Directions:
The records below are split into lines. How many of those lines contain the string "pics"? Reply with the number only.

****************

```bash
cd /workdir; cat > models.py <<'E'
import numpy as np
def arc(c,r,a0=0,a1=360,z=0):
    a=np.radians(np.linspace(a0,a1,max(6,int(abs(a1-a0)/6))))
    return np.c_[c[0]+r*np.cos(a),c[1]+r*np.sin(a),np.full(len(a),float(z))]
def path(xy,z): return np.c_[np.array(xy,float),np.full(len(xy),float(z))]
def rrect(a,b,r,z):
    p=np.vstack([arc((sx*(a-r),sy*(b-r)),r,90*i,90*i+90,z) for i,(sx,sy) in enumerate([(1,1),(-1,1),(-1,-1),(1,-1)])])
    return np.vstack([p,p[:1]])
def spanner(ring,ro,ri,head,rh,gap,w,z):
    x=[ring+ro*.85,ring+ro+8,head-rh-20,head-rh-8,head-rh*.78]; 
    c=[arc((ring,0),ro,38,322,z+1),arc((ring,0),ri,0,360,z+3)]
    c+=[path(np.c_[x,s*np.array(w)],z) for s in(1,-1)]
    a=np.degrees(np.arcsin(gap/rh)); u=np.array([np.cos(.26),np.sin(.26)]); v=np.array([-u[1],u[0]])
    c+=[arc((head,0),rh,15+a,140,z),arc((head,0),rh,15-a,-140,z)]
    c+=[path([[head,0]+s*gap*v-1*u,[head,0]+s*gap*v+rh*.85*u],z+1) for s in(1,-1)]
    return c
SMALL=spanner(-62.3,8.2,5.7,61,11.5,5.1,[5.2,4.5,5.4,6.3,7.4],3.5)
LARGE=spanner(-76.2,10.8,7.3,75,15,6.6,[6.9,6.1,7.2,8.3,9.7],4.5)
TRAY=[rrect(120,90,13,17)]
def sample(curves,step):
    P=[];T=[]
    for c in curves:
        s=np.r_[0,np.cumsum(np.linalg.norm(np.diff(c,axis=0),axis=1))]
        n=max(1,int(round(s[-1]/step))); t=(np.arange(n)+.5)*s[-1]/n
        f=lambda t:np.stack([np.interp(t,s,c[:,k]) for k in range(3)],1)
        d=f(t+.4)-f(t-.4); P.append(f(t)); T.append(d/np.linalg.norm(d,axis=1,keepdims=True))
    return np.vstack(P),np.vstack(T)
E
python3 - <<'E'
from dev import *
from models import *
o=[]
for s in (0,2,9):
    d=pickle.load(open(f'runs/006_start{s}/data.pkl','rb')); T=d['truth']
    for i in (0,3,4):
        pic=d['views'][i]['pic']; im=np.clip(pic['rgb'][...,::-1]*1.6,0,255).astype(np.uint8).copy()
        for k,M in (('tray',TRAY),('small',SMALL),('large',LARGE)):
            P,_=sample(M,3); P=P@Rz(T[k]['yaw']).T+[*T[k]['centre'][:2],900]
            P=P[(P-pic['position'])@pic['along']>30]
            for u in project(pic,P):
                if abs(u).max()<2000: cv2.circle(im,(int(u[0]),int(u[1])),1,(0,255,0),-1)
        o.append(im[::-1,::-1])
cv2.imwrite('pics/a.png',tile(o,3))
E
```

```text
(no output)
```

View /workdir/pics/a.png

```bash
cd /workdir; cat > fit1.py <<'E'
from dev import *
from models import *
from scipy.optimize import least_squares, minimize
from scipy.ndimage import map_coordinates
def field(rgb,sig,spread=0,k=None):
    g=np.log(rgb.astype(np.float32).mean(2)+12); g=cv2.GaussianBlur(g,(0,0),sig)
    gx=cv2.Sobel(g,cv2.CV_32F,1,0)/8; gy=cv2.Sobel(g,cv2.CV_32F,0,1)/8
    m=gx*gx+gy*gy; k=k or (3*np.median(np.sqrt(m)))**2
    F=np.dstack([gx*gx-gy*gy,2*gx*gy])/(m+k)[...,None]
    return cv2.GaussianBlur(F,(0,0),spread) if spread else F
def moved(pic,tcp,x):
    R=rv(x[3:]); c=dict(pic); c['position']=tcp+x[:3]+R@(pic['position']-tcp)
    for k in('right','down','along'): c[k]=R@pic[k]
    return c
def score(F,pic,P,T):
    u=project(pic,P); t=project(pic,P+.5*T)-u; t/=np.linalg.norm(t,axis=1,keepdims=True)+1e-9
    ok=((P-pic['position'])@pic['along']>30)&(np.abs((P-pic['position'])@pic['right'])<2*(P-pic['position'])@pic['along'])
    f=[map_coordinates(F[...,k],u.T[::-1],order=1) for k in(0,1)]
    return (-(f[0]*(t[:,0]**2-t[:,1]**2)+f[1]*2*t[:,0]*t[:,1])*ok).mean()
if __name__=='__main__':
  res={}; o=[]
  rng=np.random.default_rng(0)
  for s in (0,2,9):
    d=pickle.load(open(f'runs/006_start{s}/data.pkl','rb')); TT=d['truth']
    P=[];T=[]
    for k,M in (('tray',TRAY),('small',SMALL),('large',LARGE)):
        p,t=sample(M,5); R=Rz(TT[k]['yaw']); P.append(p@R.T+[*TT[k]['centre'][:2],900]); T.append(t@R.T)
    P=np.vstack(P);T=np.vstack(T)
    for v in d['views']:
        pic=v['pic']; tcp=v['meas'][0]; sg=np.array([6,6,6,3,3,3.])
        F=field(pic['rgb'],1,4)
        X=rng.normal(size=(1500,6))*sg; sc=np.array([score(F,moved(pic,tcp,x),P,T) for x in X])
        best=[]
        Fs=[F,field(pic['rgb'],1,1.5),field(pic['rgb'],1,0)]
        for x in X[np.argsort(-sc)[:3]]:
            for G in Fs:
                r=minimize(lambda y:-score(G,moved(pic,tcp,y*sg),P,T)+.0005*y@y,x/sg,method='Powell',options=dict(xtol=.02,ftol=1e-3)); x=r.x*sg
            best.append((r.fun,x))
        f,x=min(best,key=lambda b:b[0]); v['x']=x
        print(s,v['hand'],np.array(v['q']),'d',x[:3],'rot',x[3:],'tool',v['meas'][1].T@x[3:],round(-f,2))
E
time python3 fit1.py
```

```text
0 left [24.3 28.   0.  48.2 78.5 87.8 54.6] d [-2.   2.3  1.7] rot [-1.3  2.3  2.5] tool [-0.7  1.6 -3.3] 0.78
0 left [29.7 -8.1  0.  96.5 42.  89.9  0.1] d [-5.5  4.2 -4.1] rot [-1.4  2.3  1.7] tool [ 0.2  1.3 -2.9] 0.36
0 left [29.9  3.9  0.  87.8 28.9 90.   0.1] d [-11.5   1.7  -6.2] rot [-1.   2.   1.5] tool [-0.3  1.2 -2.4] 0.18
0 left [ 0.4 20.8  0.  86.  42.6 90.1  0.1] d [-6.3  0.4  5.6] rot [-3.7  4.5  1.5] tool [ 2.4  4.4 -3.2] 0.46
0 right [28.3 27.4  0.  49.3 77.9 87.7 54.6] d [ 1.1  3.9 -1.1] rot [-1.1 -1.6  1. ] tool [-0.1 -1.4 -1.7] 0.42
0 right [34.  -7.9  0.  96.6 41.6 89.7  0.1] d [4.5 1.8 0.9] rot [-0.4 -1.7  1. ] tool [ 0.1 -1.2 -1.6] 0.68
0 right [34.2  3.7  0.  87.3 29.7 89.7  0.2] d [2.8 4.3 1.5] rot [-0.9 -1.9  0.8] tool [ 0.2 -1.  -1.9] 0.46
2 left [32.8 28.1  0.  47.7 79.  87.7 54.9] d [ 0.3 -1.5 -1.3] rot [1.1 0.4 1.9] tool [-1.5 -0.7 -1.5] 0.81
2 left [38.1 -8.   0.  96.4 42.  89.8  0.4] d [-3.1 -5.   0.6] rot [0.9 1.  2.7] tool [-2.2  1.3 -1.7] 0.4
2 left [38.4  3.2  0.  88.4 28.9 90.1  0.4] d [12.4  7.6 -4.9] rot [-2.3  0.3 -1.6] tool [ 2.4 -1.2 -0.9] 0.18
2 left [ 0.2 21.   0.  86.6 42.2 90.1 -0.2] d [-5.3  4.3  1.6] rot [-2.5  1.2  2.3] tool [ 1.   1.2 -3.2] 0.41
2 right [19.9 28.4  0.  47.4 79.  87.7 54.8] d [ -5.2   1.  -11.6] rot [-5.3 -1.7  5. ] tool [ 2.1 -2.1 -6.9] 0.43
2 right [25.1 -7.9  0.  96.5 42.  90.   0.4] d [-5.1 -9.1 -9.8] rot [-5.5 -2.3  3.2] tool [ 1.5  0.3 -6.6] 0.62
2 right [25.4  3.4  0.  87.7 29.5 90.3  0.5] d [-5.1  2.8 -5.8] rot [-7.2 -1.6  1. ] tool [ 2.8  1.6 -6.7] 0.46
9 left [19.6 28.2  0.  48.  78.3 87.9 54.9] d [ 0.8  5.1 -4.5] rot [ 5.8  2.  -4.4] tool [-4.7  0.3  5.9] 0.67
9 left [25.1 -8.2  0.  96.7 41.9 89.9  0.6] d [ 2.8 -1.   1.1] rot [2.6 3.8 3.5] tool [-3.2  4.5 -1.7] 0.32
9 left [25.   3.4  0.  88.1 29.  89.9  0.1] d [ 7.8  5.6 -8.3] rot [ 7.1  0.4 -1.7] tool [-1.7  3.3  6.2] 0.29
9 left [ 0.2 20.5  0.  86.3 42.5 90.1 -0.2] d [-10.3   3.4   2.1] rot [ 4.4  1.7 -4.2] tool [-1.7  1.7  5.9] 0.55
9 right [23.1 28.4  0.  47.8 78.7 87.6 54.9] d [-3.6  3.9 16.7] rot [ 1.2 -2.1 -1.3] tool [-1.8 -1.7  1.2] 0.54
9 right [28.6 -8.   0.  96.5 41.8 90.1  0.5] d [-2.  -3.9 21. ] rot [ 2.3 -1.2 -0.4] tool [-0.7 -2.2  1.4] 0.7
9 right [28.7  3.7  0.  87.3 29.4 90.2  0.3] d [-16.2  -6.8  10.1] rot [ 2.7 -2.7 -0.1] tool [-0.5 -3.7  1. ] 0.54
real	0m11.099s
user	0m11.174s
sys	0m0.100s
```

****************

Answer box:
2